Procissão de N. S. da Glória da
Ir.da Boa Morte nos anos 1970.
No destaque, Seu Pacote,
gari da PMC, membro da Irmandade
da Paciência e frequentador
da casa de Seu Coquito. A fotografia
é de Antônio Moraes Ribeiro.
Jorge Ramos, proeminente e atuante jornalista cachoeirano de projeção nacional, e, para meu orgulho e lisonja, leitor deste blog, me colocou num sinôque de bico. Ele exigiu provas documentais sobre a citação histórica do artigo "As 200 irmãs da Boa Morte", publicado ontem aqui (leia). Jornalista Jorge Ramos, você está absolutamnte certo. Entretanto, falando em termos populares, "ninguem gosta de bater palmas para macaco sambar, né não?

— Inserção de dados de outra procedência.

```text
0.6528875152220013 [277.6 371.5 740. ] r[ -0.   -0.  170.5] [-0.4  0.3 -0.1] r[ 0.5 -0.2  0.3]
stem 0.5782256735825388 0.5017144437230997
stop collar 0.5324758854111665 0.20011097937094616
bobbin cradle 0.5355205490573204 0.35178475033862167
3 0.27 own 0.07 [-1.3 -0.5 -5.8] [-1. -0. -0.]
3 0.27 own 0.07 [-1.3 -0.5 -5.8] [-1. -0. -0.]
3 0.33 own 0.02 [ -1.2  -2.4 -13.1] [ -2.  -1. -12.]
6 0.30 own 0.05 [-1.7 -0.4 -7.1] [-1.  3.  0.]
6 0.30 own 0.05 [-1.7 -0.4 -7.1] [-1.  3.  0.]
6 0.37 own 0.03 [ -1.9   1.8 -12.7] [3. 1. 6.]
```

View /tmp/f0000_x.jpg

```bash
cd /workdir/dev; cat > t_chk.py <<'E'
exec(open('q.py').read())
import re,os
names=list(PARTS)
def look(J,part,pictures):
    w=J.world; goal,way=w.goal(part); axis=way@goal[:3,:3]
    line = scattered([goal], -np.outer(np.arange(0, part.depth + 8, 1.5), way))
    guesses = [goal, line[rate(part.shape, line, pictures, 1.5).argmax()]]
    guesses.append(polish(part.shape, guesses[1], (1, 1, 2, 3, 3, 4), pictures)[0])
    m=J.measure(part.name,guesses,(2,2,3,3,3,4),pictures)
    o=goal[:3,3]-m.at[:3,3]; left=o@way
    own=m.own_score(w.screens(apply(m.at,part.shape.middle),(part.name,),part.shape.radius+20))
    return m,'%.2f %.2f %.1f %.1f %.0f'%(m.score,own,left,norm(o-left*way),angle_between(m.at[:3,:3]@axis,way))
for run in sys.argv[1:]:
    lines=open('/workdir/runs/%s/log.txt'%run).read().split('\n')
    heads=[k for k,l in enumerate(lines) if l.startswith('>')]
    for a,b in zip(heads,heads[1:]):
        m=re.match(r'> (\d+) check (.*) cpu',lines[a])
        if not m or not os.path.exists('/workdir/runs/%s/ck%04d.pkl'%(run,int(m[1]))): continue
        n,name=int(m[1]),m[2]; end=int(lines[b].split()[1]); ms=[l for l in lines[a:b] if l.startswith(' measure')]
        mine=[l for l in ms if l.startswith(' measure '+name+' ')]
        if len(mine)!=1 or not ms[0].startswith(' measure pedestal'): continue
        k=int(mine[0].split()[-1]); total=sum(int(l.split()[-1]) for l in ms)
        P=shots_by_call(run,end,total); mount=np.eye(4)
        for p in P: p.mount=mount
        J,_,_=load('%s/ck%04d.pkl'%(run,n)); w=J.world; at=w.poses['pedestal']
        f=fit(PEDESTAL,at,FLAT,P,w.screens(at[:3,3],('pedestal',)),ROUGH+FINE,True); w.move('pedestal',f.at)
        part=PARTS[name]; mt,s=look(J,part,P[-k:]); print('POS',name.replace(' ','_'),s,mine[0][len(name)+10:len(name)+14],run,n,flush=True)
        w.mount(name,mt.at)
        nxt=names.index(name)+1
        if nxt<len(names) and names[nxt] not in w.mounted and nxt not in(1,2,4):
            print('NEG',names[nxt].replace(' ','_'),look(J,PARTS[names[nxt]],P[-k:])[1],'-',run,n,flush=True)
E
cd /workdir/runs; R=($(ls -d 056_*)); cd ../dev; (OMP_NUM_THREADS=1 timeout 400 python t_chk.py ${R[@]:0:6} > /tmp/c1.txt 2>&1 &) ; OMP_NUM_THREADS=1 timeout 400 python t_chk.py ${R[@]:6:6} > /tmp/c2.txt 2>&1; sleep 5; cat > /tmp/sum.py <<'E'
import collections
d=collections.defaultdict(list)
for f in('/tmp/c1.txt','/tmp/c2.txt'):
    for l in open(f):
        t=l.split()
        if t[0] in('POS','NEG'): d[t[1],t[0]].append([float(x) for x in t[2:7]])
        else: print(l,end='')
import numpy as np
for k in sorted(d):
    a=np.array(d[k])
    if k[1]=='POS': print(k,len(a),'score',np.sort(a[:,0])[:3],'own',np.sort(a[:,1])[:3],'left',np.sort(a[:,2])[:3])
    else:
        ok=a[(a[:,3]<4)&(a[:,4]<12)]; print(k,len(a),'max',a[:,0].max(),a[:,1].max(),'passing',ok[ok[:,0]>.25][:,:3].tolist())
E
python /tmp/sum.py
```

O documento citado na matéria é fruto de um trabalho exaustivo de pesquisa em arquivos empoeirados, e de um esforço pessoal mal compreendido, pichado, sacaneado, que, por isso, não posso dar na mão a qualquer um. Dou a você (a informação, que fique público e claro). Ei-la, pois, a referência: o documento encontra-se na página dois do jornal A Verdade, edição de 15 de setembro de 1883, que se encontra na hemeroteca do Arquivo Público do Estado da Bahia. Infelizmente não tenho-o digitalizado. É suficente?

Comentários

  1. VOCÊ COMO HISTORIADOR, ANTROPÓLOGO, NÃO SEI MAIS O QUÊ, É UM EXCELENTE FOFOQUEIRO.
    É A NOSSA CANDINHA OFICIAL. SEUS TEXTOS PRETENSOS SÉRIOS SÃO UMAS MERDAS RECHEADAS DE PICUINHAS, RANCORES E DESPEITOS.
    VÁ ENGANAR OUTRO, SEU PAU MANDADO DOS DONOS DE ENGENHO DE SÃO FRANCISCO DO PARAGUAÇU, CACHORRO VIRA-LATA DE FAZENDEIROS QUE ESCORRAÇAM POBRES E PRETOS.